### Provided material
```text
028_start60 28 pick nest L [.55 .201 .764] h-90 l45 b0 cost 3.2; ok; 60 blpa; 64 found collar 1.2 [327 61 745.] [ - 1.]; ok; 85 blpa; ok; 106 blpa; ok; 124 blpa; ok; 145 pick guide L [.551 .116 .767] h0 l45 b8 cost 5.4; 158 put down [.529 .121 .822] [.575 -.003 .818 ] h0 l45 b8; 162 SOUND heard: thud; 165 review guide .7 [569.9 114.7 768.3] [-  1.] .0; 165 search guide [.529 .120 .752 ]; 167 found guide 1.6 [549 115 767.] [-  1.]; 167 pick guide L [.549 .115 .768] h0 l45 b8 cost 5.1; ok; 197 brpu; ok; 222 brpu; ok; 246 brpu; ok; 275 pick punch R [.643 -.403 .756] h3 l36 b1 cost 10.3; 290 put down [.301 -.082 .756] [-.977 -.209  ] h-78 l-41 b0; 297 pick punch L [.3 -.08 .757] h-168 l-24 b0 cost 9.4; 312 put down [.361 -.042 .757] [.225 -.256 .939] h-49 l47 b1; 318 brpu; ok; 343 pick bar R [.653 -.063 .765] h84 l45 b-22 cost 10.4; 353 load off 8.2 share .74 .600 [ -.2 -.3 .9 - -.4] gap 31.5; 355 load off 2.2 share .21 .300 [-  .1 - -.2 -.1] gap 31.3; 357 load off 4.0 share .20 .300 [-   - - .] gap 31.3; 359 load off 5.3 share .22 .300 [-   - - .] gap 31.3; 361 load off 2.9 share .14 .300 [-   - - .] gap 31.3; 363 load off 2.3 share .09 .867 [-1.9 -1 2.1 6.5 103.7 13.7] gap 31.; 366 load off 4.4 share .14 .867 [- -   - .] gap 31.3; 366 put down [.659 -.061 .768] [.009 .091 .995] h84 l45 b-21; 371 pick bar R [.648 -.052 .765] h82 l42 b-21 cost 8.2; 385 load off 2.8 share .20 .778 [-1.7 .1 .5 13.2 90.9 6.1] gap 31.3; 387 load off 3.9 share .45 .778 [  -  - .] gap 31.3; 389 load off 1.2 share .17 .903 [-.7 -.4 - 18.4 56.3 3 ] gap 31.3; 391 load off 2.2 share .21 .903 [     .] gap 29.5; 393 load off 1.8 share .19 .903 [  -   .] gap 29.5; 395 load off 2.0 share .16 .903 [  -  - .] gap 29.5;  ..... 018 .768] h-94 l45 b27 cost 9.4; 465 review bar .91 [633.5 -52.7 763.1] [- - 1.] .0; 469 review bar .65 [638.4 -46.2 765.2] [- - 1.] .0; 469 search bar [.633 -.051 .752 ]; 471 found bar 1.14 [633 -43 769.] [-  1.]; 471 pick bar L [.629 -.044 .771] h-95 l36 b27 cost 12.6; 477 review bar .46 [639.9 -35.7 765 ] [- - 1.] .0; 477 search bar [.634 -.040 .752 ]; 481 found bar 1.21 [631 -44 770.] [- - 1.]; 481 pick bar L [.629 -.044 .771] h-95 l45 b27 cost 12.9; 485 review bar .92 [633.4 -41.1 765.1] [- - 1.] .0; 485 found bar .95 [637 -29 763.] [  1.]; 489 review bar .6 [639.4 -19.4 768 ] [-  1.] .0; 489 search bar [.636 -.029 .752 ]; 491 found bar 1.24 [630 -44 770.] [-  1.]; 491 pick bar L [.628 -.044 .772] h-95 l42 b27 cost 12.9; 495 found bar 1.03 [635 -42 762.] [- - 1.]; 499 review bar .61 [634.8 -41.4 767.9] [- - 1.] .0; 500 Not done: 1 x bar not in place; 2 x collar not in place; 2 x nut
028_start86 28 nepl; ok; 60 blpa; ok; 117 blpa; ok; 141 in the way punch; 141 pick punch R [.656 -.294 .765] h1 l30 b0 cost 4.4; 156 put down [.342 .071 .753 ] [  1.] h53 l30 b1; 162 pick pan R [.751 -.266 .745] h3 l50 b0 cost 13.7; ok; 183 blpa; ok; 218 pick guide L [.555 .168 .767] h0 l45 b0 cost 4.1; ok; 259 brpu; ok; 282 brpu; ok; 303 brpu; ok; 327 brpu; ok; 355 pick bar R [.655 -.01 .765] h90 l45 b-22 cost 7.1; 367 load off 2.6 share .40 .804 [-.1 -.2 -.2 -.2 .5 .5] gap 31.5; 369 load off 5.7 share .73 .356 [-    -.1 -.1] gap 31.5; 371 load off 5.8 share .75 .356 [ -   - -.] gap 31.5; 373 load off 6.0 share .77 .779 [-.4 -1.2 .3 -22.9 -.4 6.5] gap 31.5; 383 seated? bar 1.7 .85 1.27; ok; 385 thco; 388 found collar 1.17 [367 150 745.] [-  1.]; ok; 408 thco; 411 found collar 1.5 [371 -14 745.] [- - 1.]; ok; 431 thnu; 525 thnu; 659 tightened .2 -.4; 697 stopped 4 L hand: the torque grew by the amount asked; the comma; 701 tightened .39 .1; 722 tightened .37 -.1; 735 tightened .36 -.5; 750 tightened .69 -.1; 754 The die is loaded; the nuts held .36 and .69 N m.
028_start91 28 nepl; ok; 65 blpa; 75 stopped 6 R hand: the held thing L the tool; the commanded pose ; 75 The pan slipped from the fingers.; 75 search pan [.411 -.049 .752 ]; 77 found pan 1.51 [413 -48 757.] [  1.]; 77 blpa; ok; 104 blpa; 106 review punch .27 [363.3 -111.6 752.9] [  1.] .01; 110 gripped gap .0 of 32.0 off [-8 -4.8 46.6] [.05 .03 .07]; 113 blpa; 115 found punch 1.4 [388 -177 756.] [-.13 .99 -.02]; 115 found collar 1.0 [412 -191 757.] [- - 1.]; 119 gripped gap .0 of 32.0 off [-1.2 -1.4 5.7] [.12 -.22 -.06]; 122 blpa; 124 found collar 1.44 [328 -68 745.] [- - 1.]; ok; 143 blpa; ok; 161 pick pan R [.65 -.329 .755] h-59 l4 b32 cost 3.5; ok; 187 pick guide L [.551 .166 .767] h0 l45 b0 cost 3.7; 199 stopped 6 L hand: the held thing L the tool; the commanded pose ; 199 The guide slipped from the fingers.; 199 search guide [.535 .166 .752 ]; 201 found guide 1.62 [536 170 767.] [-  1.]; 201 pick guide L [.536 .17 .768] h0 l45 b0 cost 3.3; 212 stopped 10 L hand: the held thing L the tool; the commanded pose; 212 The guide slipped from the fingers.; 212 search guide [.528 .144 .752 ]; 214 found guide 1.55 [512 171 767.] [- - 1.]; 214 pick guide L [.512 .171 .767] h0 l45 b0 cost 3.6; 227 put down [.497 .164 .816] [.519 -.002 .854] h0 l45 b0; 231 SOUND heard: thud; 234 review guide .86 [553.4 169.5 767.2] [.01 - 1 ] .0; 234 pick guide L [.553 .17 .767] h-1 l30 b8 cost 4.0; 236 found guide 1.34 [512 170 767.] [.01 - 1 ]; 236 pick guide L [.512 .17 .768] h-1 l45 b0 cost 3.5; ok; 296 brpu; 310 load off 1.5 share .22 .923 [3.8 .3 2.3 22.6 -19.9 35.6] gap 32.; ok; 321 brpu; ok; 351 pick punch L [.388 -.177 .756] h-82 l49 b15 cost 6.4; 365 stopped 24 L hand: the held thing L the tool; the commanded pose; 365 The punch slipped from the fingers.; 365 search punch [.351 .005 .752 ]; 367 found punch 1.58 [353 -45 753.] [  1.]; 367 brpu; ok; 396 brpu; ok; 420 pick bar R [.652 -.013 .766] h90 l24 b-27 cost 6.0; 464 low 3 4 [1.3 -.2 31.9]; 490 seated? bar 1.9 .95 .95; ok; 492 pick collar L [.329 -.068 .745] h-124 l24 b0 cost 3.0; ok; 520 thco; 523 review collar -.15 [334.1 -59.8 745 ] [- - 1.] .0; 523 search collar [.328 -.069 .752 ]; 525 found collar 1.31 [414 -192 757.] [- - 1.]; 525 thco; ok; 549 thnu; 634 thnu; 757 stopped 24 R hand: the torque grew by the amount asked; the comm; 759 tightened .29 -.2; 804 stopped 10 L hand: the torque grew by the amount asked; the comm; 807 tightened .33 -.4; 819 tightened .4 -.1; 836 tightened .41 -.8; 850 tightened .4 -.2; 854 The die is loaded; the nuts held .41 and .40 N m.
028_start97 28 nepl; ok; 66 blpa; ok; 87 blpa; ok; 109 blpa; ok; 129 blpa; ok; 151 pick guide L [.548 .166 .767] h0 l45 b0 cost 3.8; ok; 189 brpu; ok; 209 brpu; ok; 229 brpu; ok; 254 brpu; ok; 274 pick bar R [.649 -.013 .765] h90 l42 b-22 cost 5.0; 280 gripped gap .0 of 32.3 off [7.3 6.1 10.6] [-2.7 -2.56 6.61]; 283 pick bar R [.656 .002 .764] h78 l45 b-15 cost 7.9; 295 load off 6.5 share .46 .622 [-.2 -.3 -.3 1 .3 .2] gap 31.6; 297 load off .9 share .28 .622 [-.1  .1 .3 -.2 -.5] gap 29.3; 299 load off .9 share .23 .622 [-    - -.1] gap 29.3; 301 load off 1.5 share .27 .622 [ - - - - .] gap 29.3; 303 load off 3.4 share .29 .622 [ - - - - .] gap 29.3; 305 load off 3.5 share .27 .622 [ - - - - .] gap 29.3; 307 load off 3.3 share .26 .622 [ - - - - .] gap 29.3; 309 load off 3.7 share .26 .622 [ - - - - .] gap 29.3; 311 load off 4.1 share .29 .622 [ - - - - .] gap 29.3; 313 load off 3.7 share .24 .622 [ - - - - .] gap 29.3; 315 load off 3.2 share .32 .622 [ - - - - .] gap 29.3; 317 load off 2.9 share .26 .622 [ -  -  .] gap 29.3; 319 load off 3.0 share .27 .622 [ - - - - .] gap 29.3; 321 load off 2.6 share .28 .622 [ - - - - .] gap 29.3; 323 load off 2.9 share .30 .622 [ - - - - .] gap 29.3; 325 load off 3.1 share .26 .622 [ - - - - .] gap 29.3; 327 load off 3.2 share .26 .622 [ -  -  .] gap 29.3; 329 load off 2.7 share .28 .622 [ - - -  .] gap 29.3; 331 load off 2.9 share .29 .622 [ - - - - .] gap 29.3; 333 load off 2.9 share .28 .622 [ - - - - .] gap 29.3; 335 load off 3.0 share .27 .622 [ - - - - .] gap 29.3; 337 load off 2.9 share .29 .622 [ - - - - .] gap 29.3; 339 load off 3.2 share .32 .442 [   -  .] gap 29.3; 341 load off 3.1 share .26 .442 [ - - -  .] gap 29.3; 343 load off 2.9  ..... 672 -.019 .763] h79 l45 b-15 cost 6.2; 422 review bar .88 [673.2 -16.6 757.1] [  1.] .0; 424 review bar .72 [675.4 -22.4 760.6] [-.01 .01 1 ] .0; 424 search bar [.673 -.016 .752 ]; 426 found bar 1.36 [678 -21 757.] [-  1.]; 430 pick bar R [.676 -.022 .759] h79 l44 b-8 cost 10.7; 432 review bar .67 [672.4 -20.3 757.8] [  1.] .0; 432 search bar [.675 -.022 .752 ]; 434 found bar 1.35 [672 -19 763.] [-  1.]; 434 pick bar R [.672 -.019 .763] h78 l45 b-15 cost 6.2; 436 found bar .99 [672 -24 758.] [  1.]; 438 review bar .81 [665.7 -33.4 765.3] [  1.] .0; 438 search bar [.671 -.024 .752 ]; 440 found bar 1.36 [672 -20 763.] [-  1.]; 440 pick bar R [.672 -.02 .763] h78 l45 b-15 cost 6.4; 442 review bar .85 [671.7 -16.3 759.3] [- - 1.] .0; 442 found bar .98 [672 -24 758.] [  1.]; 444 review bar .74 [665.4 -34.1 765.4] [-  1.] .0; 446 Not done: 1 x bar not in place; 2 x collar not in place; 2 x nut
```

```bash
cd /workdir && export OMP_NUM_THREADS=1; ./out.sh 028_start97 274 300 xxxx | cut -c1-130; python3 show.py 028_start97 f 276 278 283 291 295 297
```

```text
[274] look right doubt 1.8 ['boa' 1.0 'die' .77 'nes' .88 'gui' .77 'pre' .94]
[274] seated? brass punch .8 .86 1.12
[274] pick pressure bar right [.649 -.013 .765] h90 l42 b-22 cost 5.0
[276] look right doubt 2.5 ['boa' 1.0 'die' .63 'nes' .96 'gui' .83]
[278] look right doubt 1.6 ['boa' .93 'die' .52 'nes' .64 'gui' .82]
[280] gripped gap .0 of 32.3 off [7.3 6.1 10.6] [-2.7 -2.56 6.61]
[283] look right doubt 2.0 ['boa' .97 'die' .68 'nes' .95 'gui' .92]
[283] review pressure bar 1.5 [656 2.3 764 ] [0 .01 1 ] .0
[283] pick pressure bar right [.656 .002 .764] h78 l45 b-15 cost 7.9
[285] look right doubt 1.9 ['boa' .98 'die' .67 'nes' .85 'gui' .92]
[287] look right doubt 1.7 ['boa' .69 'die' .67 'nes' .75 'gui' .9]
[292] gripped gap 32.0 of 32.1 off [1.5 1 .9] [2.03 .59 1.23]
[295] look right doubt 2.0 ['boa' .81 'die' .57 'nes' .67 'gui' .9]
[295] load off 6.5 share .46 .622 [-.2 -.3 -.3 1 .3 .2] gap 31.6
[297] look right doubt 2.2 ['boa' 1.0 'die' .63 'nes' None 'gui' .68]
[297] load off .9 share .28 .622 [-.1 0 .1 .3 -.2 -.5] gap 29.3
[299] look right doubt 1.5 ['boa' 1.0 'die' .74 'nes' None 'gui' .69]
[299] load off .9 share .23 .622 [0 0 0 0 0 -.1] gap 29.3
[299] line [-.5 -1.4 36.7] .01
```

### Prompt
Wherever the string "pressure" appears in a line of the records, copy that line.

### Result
[274] pick pressure bar right [.649 -.013 .765] h90 l42 b-22 cost 5.0
[283] review pressure bar 1.5 [656 2.3 764 ] [0 .01 1 ] .0
[283] pick pressure bar right [.656 .002 .764] h78 l45 b-15 cost 7.9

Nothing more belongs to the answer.